World's Two Fastest 10k Road Runners In History, Leonard Patrick Komon and Micah Kogo, Will Clash Next Weekend in Central Park At UAE Healthy Kidney 10-K
American Bobby Curtis Will Lead The US Challenge
By David Monti
(c) 2011 Race Results Weekly, all rights reserved
NEW YORK (05-May) -- The two fastest men ever at 10 kilometers on the
road, Kenya's Leonard Patrick Komon and Micah Kogo, will go head-to-head
at the UAE Healthy Kidney 10-K on Saturday, May 14, and compete for the
largest first place prize of any 10-K road race in the world: $25,000.
The event, which will be held for the 7th time and raises funds for the
National Kidney Foundation, is also offering a special $20,000 bonus to
the winner if he breaks the course record of 27:42 set last year by
Ethiopia's Gebre Gebremariam. That sets up the tantalizing possibility
that the race champion will leave the famous Tavern on the Green finish
line in Central Park $45,000 richer.
"It should be fast times in Central Park with bragging rights between
Leonard and Micah at stake along with the $20,000 Zayed Bonus for
beating the Central Park record," said New York Road Runners president
and CEO Mary Wittenberg who sent a written announcement to the media
yesterday about the race.
Komon, 23, took the IAAF-ratified 10-K world record away from Kogo last
September in a memorable run in the Netherlands.
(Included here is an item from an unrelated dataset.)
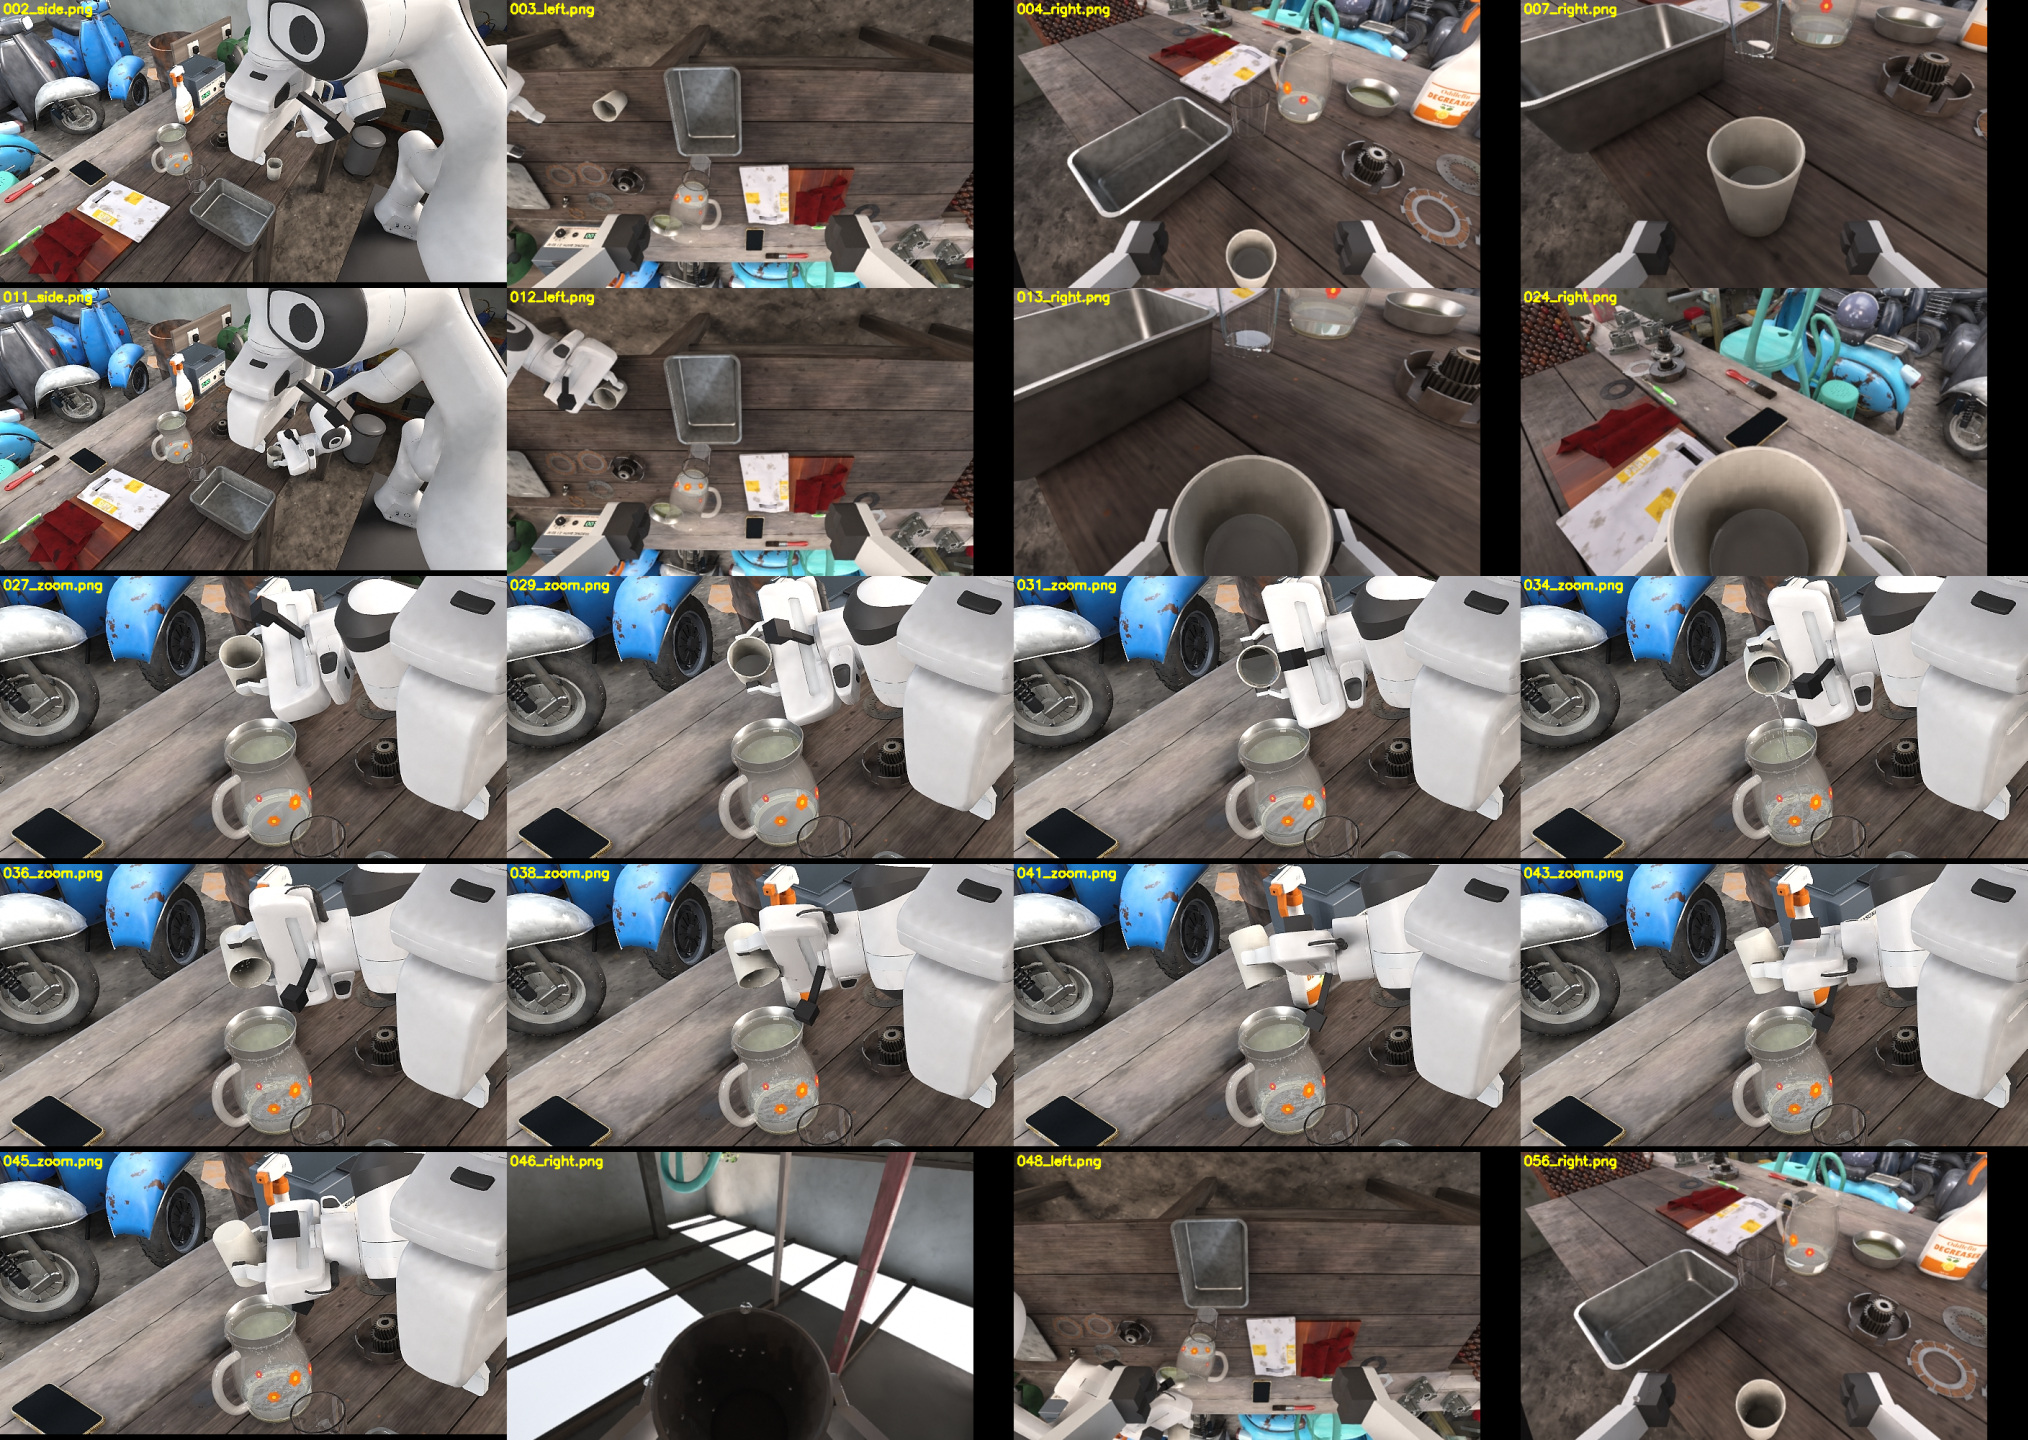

At the ABN AMRO
Singelloop in Utrecht, Komon became the first man ever to break 27
minutes on the road, running a head-spinning 26:44. His mark smashed
Kogo's previous record of 27:01 set at the Parelloop 10-K, another Dutch
road race held in Brunssum, in March, 2009. Komon is also the world
15-K record holder (41:13), a mark he also set last year.
Moreover, both men also have excellent credentials at the distance on
the track. Komon has run 26:57.08, and Kogo, 24, has run even faster:
26:35.63. Kogo is also the reigning Olympic bronze medalist at 10,000m,
and was seventh at the 2009 IAAF World Championships in Berlin.
Wittenberg also announced two more talented Kenyans for the race,
reigning IAAF World Championships 10,000m bronze medalist Moses Masai
(26:49.20 and 27:19 road) and 2011 Lilac Bloomsday 12-K champion Simon
Ndirangu, (27:31.29/27:49). Ethiopia will be represented by Lelisa
Desisa (27:58), the winner of both the 2011 Cooper River Bridge Run 10-K
and Credit Union Cherry Blossom 10 Mile, and Australia will have its
national 10,000m record holder Ben St. Lawrence (27:24.95/28:37) and
2009 NCAA 10,000m runner-up Shawn Forrest (27:52.10/28:17) on the
starting line.
A trio of strong Americans plan to compete, Wittenberg said, led by
former Villanova star and NCAA 5000m champion Bobby Curtis. Curtis
--who lives in Ardmore, Pa., and is a training partner of St. Lawrence--
clocked a personal best 27:24.67 at the Payton Jordan Cardinal
Invitational last Sunday, just beating the Australian in a spirited
sprint in the homestretch.
"I feel I have stepped things up a notch this year and I think that
showed at Stanford," said Curtis, 26, through a statement. "Now I'm
looking forward to testing myself against even stronger opposition on
the roads of Central Park."
Also representing the home country will be three-time Olympian Abdi
Abdirahman (27:16.99/28:11), and James Carney (27:43.64/28:19).
Abdirahman, 34, from Tucson, Ariz., has been the USA national or
Olympic Trials 10,000m champion five times, and has won three national
road running titles at the 10-K distance. Carney, 32, from Boulder,
Colo., was the 2008 USA 20-K and half-marathon champion.
Wittenberg thinks the combination of the $60,000 prize money purse plus
the Zayad bonus will generate some fireworks on the rolling Central Park
loop, the site of dozens of epic running battles over the last 40
years.
"Add red hot Bobby Curtis and Ben St. Lawrence and one of our favorites,
Abdi Abdirahman, to the field and it promises to be a sizzling run,"
she proclaimed.
The race is sponsored by the Embassy of the United Arab Emirates in
appreciation of American medical excellence in the kidney transplant
field. The late UAE president, Sheikh Zayed Bin Sultan Al-Nahyan,
benefited from American expertise, knowledge, and research when he
received a kidney transplant in 2000, and the special course record
bonus bears his name. Among his many honors and accomplishments, he was
most proud of being a kidney transplant survivor.
NOTE: Race Results Weekly provides professional athlete consulting for the New York Road Runners --Ed.